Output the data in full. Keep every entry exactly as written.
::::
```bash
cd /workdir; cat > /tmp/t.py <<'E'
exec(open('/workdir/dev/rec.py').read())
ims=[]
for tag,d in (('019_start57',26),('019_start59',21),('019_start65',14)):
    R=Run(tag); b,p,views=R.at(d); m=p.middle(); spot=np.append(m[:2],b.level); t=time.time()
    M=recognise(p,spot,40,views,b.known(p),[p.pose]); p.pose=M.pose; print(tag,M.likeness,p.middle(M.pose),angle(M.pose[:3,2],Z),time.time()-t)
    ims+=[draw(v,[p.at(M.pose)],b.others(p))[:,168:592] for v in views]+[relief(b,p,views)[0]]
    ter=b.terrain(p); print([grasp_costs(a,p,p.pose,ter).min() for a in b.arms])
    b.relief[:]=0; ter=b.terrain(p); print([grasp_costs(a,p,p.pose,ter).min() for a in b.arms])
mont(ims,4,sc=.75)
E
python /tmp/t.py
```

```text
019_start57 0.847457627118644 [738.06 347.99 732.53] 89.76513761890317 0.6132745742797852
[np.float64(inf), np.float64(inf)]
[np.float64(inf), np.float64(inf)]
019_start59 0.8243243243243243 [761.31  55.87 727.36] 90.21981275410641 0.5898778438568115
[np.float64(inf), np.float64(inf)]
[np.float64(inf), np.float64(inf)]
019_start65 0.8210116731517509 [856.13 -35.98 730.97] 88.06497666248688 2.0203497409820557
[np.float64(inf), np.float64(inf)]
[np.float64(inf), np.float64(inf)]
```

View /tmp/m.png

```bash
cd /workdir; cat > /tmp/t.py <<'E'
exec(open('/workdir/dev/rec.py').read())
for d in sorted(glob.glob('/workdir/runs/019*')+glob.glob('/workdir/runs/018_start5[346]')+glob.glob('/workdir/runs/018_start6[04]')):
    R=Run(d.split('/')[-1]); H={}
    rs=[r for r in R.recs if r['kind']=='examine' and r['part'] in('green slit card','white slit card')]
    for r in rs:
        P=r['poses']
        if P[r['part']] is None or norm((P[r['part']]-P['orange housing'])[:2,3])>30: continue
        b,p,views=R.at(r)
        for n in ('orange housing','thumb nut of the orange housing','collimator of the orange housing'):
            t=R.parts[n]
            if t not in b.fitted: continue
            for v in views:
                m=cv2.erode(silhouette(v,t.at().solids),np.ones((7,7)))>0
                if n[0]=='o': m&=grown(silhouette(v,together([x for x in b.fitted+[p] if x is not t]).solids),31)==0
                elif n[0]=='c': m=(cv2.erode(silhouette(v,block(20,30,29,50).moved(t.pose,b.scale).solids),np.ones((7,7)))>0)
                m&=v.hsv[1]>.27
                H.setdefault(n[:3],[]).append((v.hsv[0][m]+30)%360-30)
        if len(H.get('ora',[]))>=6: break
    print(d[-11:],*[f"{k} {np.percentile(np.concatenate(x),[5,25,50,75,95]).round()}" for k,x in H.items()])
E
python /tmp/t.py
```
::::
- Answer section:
```bash
cd /workdir; cat > /tmp/t.py <<'E'
exec(open('/workdir/dev/rec.py').read())
ims=[]
for tag,d in (('019_start57',26),('019_start59',21),('019_start65',14)):
    R=Run(tag); b,p,views=R.at(d); m=p.middle(); spot=np.append(m[:2],b.level); t=time.time()
    M=recognise(p,spot,40,views,b.known(p),[p.pose]); p.pose=M.pose; print(tag,M.likeness,p.middle(M.pose),angle(M.pose[:3,2],Z),time.time()-t)
    ims+=[draw(v,[p.at(M.pose)],b.others(p))[:,168:592] for v in views]+[relief(b,p,views)[0]]
    ter=b.terrain(p); print([grasp_costs(a,p,p.pose,ter).min() for a in b.arms])
    b.relief[:]=0; ter=b.terrain(p); print([grasp_costs(a,p,p.pose,ter).min() for a in b.arms])
mont(ims,4,sc=.75)
E
python /tmp/t.py
```

```text
019_start57 0.847457627118644 [738.06 347.99 732.53] 89.76513761890317 0.6132745742797852
[np.float64(inf), np.float64(inf)]
[np.float64(inf), np.float64(inf)]
019_start59 0.8243243243243243 [761.31  55.87 727.36] 90.21981275410641 0.5898778438568115
[np.float64(inf), np.float64(inf)]
[np.float64(inf), np.float64(inf)]
019_start65 0.8210116731517509 [856.13 -35.98 730.97] 88.06497666248688 2.0203497409820557
[np.float64(inf), np.float64(inf)]
[np.float64(inf), np.float64(inf)]
```

View /tmp/m.png

```bash
cd /workdir; cat > /tmp/t.py <<'E'
exec(open('/workdir/dev/rec.py').read())
for d in sorted(glob.glob('/workdir/runs/019*')+glob.glob('/workdir/runs/018_start5[346]')+glob.glob('/workdir/runs/018_start6[04]')):
    R=Run(d.split('/')[-1]); H={}
    rs=[r for r in R.recs if r['kind']=='examine' and r['part'] in('green slit card','white slit card')]
    for r in rs:
        P=r['poses']
        if P[r['part']] is None or norm((P[r['part']]-P['orange housing'])[:2,3])>30: continue
        b,p,views=R.at(r)
        for n in ('orange housing','thumb nut of the orange housing','collimator of the orange housing'):
            t=R.parts[n]
            if t not in b.fitted: continue
            for v in views:
                m=cv2.erode(silhouette(v,t.at().solids),np.ones((7,7)))>0
                if n[0]=='o': m&=grown(silhouette(v,together([x for x in b.fitted+[p] if x is not t]).solids),31)==0
                elif n[0]=='c': m=(cv2.erode(silhouette(v,block(20,30,29,50).moved(t.pose,b.scale).solids),np.ones((7,7)))>0)
                m&=v.hsv[1]>.27
                H.setdefault(n[:3],[]).append((v.hsv[0][m]+30)%360-30)
        if len(H.get('ora',[]))>=6: break
    print(d[-11:],*[f"{k} {np.percentile(np.concatenate(x),[5,25,50,75,95]).round()}" for k,x in H.items()])
E
python /tmp/t.py
```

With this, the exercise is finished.